Another pause as we all wait for the disc to be walked up to the line and checked in. I had cut deep twice on the D line and both times had failed, Truck will be ready for it. My only option is get it under, complete an upwind throw, and, of course, to trust my teammates. All year my team has been teaching trust — now I am about to be given the test. I can’t register the play call and get it under for a nice gain. I turn and find a player making a great in-cut. As the disc leaves my hand, I think, “it’s up to you now.” A few throws later we score upwind.

We take the lead 12 to 11. We pull to Truck, and in about six passes they score upwind to tie the game.

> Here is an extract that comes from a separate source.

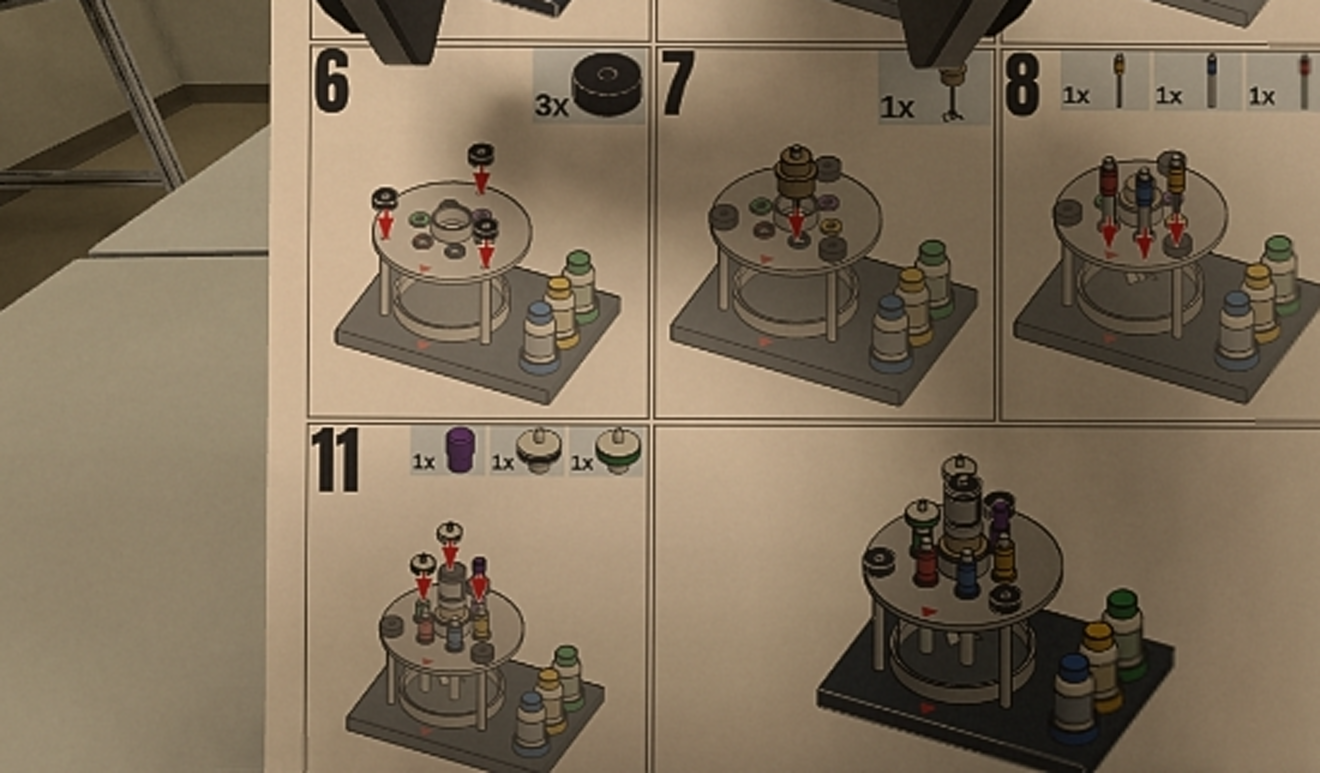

12 to 12, game to 13. Double Game Point.

One would think that after all this, after proving I could play well, lots of touches with zero turns, that I would be confident going into DGP. I am not. All I see is the dark abyss on the ocean floor where The Pressure crushes my soul. What if they get a Callahan on us?

They pull the disc and with a sigh of relief I watch as it strikes the back line. We’ll at least get it at the brick and they won’t get a Callahan. Disc in hand, some teammate is walking to the brick slowly while my mind races: maybe someone else will cut, maybe someone else will win the game for me, maybe I can hide on the weak side, maybe I can take an injury sub.

Suddenly, a friend’s calm voice from the sideline somehow reaches down through the abyss and pulls me up. My head emerges from the dark waters into reality, my brain gasps in the fresh air, everything rushes in like a flash flood.

First the noise, yelling from all sides, people screaming, my team cheering, the other team making noise for the sake of it, parents preaching nonsensical advice.

I finally see everything, too. My teammates are no longer blobs, but people, people who have played extremely hard and well to get us this far. They are my friends who I love more than I will ever admit, their faces are sweaty, but not scared, their passion and determination shines through, burning off any of my remaining fog of failure.

I am not alone. I am part of a team.

The person with the disc is not just someone, it’s Ashlin. I know Ashlin. He’s my favorite thrower on the team, and lo and behold, the mark on Ashlin is giving him the forehand. My defender stands next to me. No poaches. The deep space and endzone are wide open and Ashlin has that throw, we have made that connection many times and practiced it many more. I also see clearly that no one was going to save me from this self-made Prison of Pressure I’d created. With a final inhale I spin and dove deep. The throw was perfect, my legs held true. People have asked me why I kept running after I scored that final goal, and at the time I didn’t have the courage to say it, but that’s what a man looks like when he finally breaks free from his own prison.

We went on to win semis and finals, where I played with renewed confidence and focus, wanting the disc and leading by calm example, giving my teammates the trust they deserve and wanting them to play up to their potential. I’ve played a lot of tough games and lost a lot big games too, but no game was ever as difficult as that Truck game.

It just goes to show that the mental prisons we put ourselves in are the hardest to escape from. Sometimes the secret to freedom is simply having the courage to trust the keys you already hold in your hand.